Traduction, interprétation

Les formations pour exercer dans
la traduction et l'interprétation

Date de publication : 12 novembre 2024

Maîtriser une ou plusieurs langues étrangères demande du temps. L'essentiel des formations en traduction et interprétation mène à un niveau bac + 5. Certaines écoles cultivent l'excellence en recrutant sur concours. Focus sur les cursus possibles.

Image d'illustration, crédit photo ci-après

Traducteur ou interprète, le niveau de formation est élevé.

Formations en langues : viser un niveau bac + 5

À haut niveau de compétence, la traduction et l’interprétation requièrent un niveau bac + 5.

Préparée à l’université, la licence permet d'accéder au master ou à une école. Les bacheliers ont le choix entre 2 mentions : LEA (langues étrangères appliquées) qui propose d'étudier deux langues dans un contexte professionnel : transport, commerce, tourisme, traduction... ou LLCER (langues, littératures et civilisations étrangères ou régionales) qui permet d'approfondir une langue et d'étudier la culture du ou des pays d'expression (le Portugal et le Brésil pour le portugais, par exemple). Dans tous les cas, un bon niveau est exigé.

Noter qu'il est possible de se former à la LSF (langue des signes française) au sein de la mention sciences du langage, en vue de devenir traducteur ou interprète. Ce parcours permet aussi d'enseigner la LSF, notamment en établissement scolaire via le CAPES.

Les universités proposent des cours d’initiation au japonais, au russe, au chinois, au coréen… Les langues orientales telles que l’indi ou le farci sont le domaine réservé de l’Inalco.

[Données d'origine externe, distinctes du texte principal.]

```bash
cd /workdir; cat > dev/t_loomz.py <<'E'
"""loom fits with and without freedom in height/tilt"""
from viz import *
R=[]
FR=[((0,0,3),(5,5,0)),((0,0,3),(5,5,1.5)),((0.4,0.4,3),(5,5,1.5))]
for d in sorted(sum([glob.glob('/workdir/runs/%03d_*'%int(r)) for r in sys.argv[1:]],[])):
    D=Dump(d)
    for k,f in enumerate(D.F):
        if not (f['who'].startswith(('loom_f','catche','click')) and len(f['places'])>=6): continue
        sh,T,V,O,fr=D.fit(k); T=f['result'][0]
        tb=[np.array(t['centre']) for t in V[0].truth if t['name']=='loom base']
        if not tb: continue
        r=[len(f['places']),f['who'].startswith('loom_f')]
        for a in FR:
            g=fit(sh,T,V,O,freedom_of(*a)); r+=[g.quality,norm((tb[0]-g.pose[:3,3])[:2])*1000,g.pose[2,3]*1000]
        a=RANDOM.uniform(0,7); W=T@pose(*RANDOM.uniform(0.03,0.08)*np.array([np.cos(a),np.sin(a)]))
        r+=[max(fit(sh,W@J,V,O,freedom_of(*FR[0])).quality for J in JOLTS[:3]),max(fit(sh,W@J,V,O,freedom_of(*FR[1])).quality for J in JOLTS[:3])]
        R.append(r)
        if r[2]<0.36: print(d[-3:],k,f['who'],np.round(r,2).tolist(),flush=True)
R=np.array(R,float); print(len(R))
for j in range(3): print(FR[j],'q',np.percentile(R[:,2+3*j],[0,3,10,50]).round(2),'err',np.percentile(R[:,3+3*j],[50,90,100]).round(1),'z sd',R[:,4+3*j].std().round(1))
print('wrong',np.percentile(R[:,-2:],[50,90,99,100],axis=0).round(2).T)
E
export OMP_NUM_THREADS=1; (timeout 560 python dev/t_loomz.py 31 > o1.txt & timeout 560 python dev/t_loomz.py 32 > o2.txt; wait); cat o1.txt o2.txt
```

Master ou école spécialisée : sélection à prévoir

Après la licence, les étudiants poursuivent en master ou en école pour se former à la traduction (technique, spécialisée, audiovisuelle ou littéraire selon les parcours) ou à l'interprétation (de liaison, de conférence ou en LSF).

Les universités sélectionnent les candidats selon des modalités qui leur sont propres. Du côté des écoles de traduction ou d'interprétation, comme l’Esit, le recrutement s'effectue sur épreuves écrites et orales. L’Isit (Institut de management et de communication interculturels), qui propose des spécialisations en 4e et 5e années, est accessible dès le bac.

Pour être admis, il faut maîtriser 2 langues étrangères et le français, car les professionnels traduisent ou interprètent depuis leur langue maternelle vers la langue étrangère, et inversement. Il leur faut connaître le vocabulaire, la syntaxe, et être capables de transposer le plus fidèlement possible les textes écrits ou les propos échangés à la nuance près.

Immersion dans un pays étranger

Les universités favorisent les séjours à l'étranger en développant les programmes d'échanges tels que Erasmus +. Dès la licence, les étudiants peuvent faire un semestre ou une année d'études dans un établissement partenaire en validant les cours suivis à leur retour. Ils peuvent effectuer leur stage dans un pays non-francophone quand le cursus en prévoit un.

La plupart des écoles proposent des parcours à l’étranger. L'immersion est la meilleure façon d'apprendre une langue et de s'imprégner de la culture du pays d'accueil. Un atout pour ceux qui envisagent la traduction, l'interprétation, ou tout autre métier à l'international.

Le plurilinguisme est à l’honneur, mais l’anglais est imposé dans la plupart des cursus. Avec l’ouverture des marchés vers la Chine, la Corée… les professionnels maîtrisant les langues et cultures locales possèdent un atout. Il est souvent possible de les étudier dans le cadre d’une option ou d’une 3e langue au niveau débutant.